WLS + Oracle benchmark

Today Oracle announced this press release. Cisco Systems tested WebLogic SE 10.3.3 (not available yet) + single-node Oracle 11gR2 @ Cisco UCS C250 M2 Rackmount Server with 2×6-core Intel Xeon X5680 (not available yet) – here are the results. I want to highlight some specifics about this test bed – after all, it’s interesting to know what’s behind the scene.

  • Application
    • This is a distributed application, i.e. there are calls to external system. See configuration diagram
    • It is relatively old. It uses EJB2 CMP (try to google that combination and look at the first title – strange, huh?), MDB and session beans. And, of course – servlets in form of JSPs (this is old too, but not a problem since all web-based frameworks rely on servlets as their basis).
  • WebLogic Configuration
    • This is not a cluster. The application HW was shared among 8 WLS instances – and those instances were not in the WLS cluster – i.e. effectively, there were 8 separate applications working with the same database+schema simultaneously.
    • NIO socket muxer was in use. Strange thing NIOSocketMuxer is documented nowhere.
    • Logging Last Resource was in use. LLR is a way to support 2PC in some environments (with one non-XA participant in the transaction). This is not the same as using XA driver in a pure distributed environment. With enabled XA each database request is the same as distributed call (meaning that even read-only transactions would require small amount undo), while with LLR enabled and non-XA configuration, WLS is considered as a simple JDBC thin client to Oracle database.
    • HugePages in use
    • 64-bit JRocket in use.
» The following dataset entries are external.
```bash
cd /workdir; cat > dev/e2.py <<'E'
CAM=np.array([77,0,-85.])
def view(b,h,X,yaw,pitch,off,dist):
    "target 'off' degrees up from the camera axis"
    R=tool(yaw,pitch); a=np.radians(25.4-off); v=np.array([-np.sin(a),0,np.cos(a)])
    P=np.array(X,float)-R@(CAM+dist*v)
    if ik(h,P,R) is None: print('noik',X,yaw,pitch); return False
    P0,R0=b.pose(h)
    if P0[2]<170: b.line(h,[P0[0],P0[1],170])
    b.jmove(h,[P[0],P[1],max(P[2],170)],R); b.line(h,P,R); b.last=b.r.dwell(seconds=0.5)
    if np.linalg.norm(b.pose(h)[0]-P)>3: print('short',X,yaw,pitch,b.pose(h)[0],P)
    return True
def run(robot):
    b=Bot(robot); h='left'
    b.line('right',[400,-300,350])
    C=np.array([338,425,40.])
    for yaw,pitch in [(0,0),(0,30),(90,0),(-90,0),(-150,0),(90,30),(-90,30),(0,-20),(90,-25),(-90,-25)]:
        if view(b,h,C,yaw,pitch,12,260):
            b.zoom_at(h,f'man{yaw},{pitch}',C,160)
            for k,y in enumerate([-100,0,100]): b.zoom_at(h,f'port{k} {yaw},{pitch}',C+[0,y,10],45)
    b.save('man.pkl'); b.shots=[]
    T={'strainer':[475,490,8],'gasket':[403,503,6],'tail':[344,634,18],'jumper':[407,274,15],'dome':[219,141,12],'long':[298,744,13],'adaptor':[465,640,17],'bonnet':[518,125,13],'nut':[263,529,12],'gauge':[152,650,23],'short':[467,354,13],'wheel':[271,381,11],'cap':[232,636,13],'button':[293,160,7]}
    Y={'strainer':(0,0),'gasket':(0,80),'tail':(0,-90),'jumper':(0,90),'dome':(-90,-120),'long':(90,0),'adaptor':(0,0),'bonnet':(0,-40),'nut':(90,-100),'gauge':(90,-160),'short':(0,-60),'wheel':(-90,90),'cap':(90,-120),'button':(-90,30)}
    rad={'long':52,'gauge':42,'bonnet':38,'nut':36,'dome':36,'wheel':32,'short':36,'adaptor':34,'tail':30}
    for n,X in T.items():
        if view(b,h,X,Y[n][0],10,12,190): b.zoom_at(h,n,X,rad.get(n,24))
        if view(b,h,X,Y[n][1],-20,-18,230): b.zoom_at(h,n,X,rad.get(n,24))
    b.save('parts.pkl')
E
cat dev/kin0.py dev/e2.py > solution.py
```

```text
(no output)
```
It’s strange that Compressed References wasn’t used (the same feature in the HotSpot is called CompressedOops)
  • Database and schema configuration
    • HugePages in use
    • compatible=11.1.0.1. WTF?
    • cursor_space_for_time=true
    • db_cache_advice=off, query_rewrite_enabled=false, statistics_level=basic, timed_statistics = false
    • 2K db block size + 4k & 8K tablespaces. I guess this was done to spread the DB objects between separate buffer caches
    • Redo log size ~136GB
    • Some tables have INITRANS 100
    • All tablespaces are ASSM, but there are tables with explicit FREELISTS/FREELIST GROUPS specified. WTF?
    • Single-table hash-clusters are in use
    • Hash-partitioning

PS. I’d love to see a stastpack/AWR/ASH snapshot of the FinalRun from that system, as well as GC log of an application node.